Artificial intelligence is fundamentally transforming medicine—from diagnostics to patient communication to the way we teach future doctors. Despite rapid innovation, the physician–patient relationship and the need for trust remain at the core, even as many solutions will operate as a "black box." We face a choice: to be leaders of change and adapt practice and curriculum so that technology serves people.
What Is Changing and What Will Remain
The lecture emphasized that practically everything is changing: diagnostic procedures, therapeutic algorithms, communication, and the form of instruction. Telemedicine and digital agents already make it possible to treat and consult remotely, which legislation is only slowly catching up with. At the same time, a constant remains: care is provided by a human to a human, and treatment cannot do without trust. That is precisely why it is important to set clear ethical standards and transparency wherever possible.
Some systems will be accurate and fast, yet hard to explain—the so-called black box. The question is whether we are ready to accept the decision of a model that can correctly detect cancer but does not show how it reached its conclusion. Medicine is accustomed to understanding mechanisms in depth; therefore, we must build frameworks for accountability and validation. Otherwise, there is a risk of erosion of trust, even though the outputs themselves will be exceptionally accurate.
What Skills Will a Doctor Need
The future doctor should combine expertise, critical thinking, and soft skills with working with AI tools and agents. This is not a replacement but a collaboration in which the human oversees, corrects, and complements the system. Real-world examples already exist: in dentistry, dental monitoring tracks scans and can detect tooth decay earlier; in radiodiagnostics, image analysis helps; and some rare genetic syndromes can be detected from 2D facial photographs. These tools have been around for years, but their capabilities and availability are now growing by leaps and bounds.
Academia must therefore change both the content and the form of teaching. The curriculum should cover new procedures, and students should work with AI already during their studies. Personalized digital tutors are emerging that adapt the teaching style to whether a student needs to see images, hear an explanation, or practice with simulations. Alongside this, robotic and chat-based therapies are arriving, as is ever broader interpretation of medical documentation for laypeople.

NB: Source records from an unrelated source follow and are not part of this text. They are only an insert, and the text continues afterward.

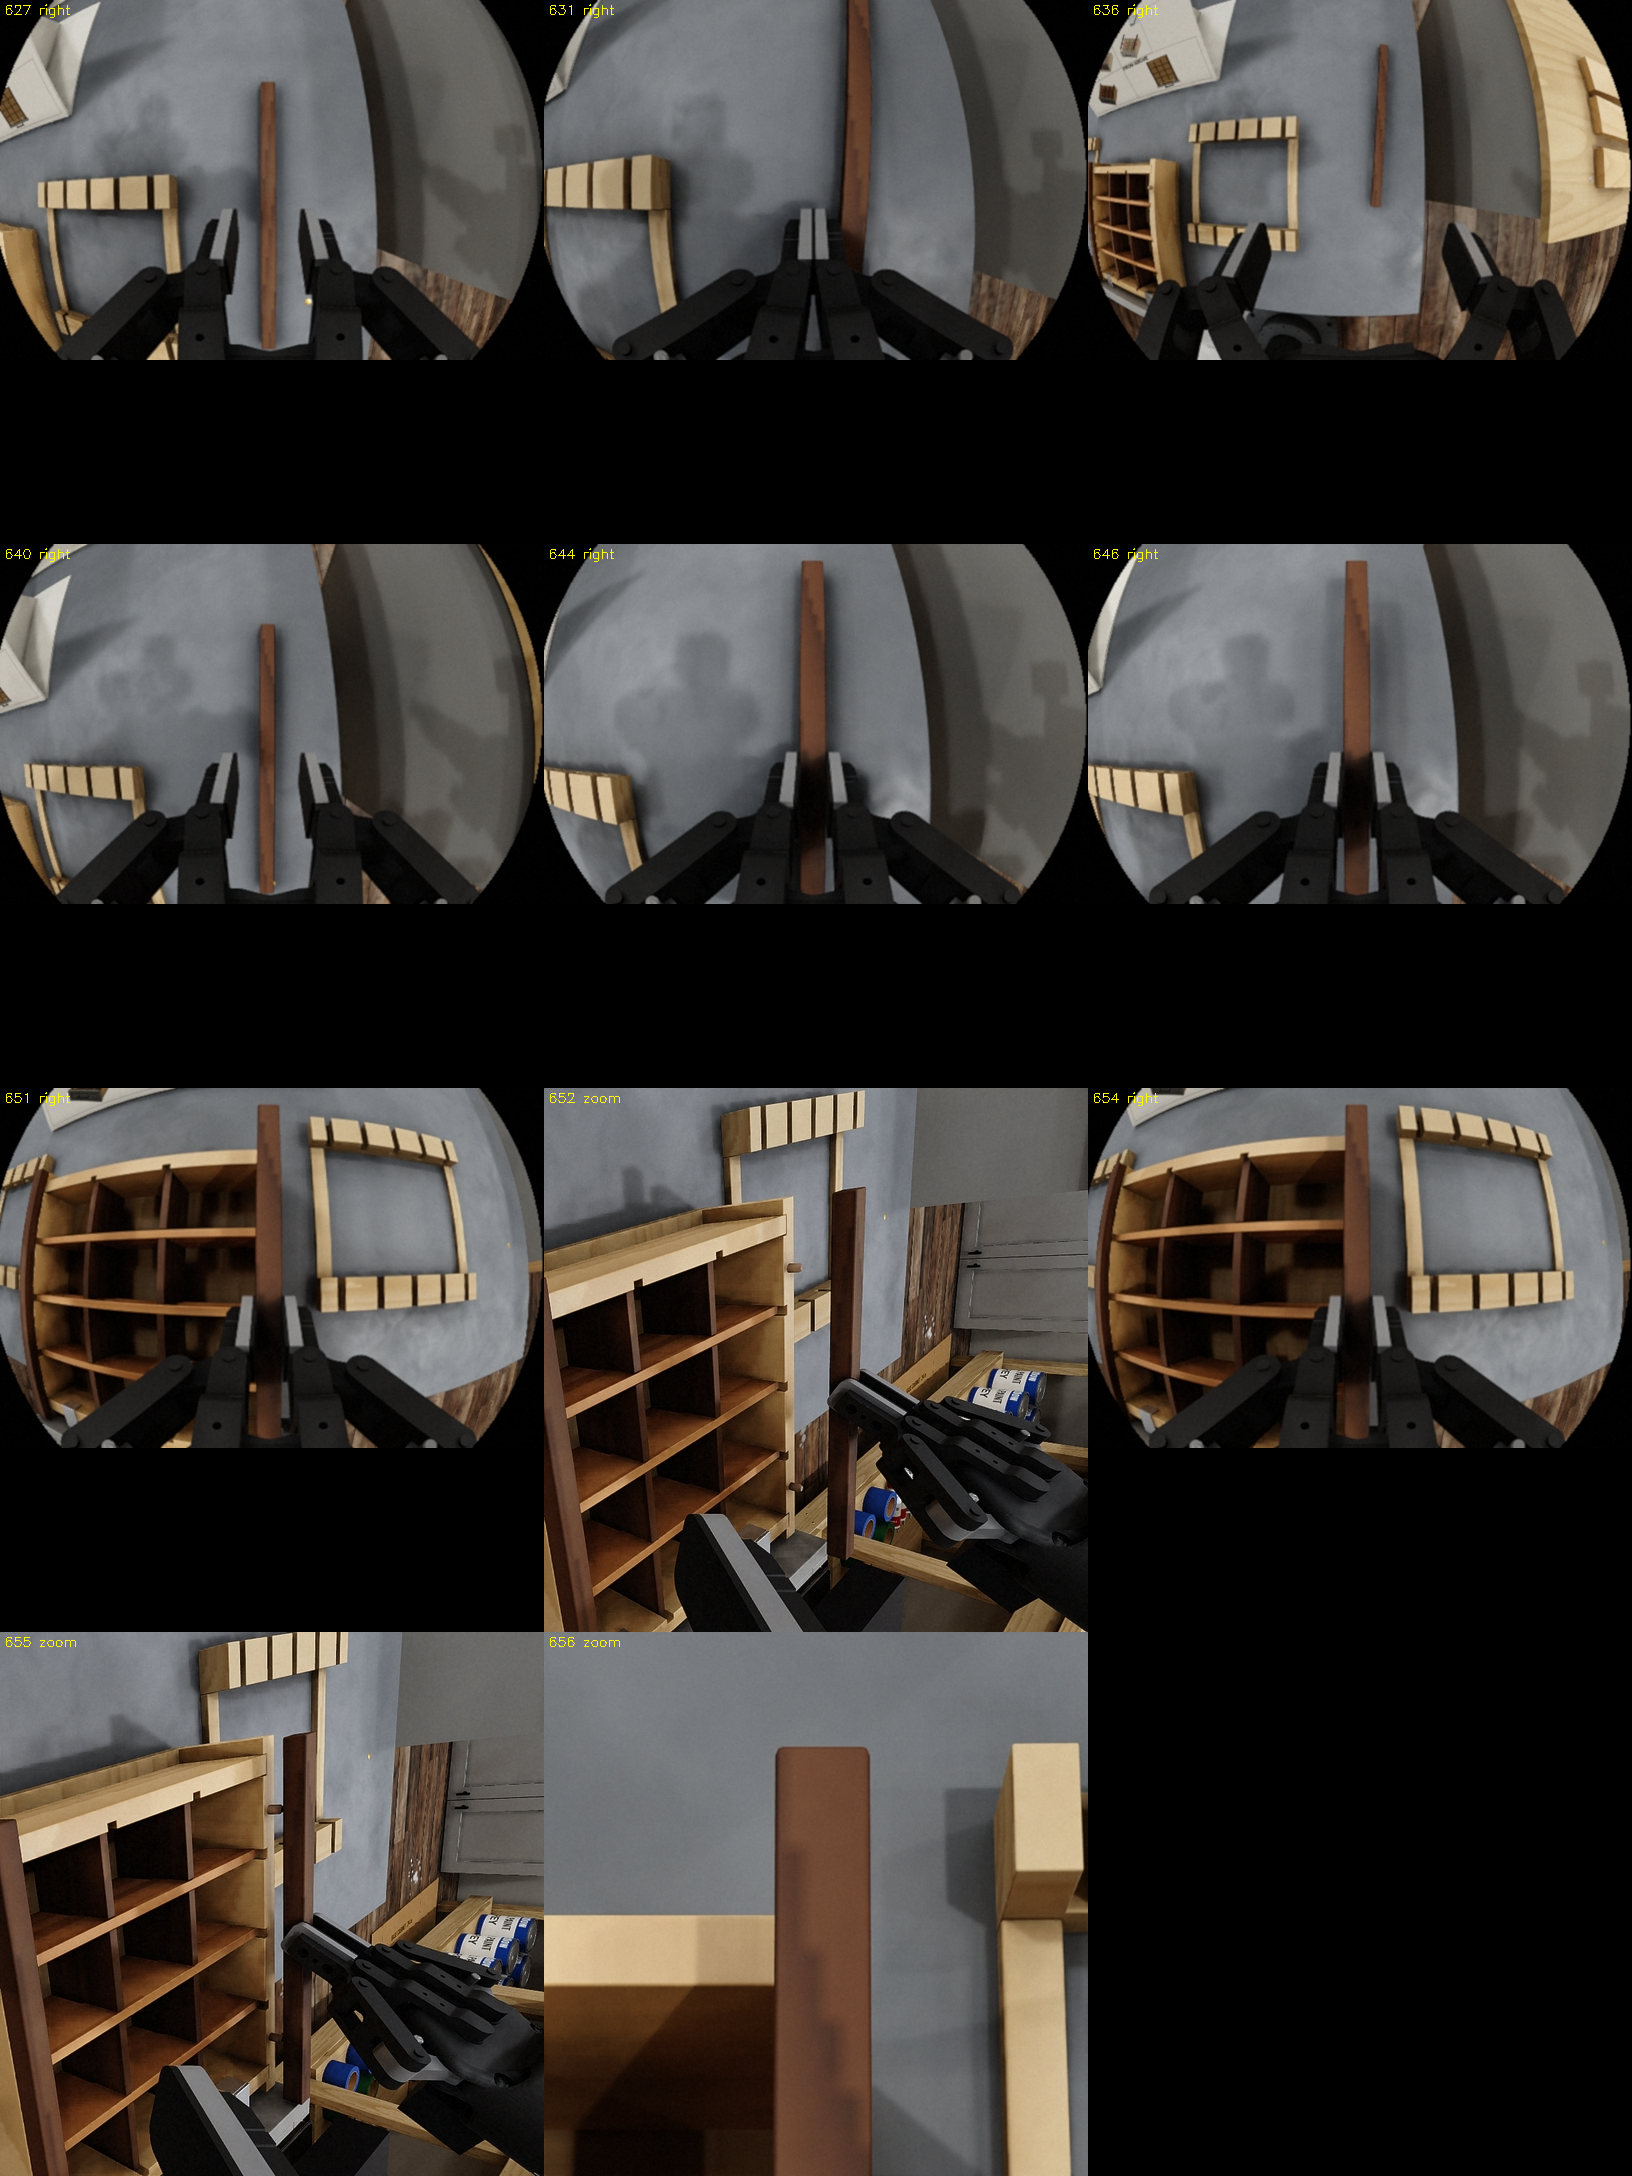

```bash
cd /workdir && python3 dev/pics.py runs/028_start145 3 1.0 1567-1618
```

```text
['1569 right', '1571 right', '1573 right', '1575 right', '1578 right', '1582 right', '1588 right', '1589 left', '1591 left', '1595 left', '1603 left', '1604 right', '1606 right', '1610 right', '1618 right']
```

Opportunities and Risks on the Threshold of a New Era
The benefits are obvious: greater speed, accuracy, and capacity, which increases the productivity of entire teams. AI can augment healthcare workers, and part of the routine tasks will be taken over by new agent systems that do not require vacations or extra shifts. Clinical research will also improve, and potentially more time will be freed up for human contact. Paradoxically, however, AI can also convincingly mimic empathy, which may tempt us to confuse simulation for a real relationship.
While reducing costs, the technology may deepen patients' loneliness if it replaces conversation with a human with a convenient chat. Black-box models and the pressure for speed will test ethical standards, regulatory frameworks, and the culture of accountability. Security and data protection remain an open challenge for the entire healthcare system. If we want change to truly improve care, we must lead it actively, transparently, and with an emphasis on the human being.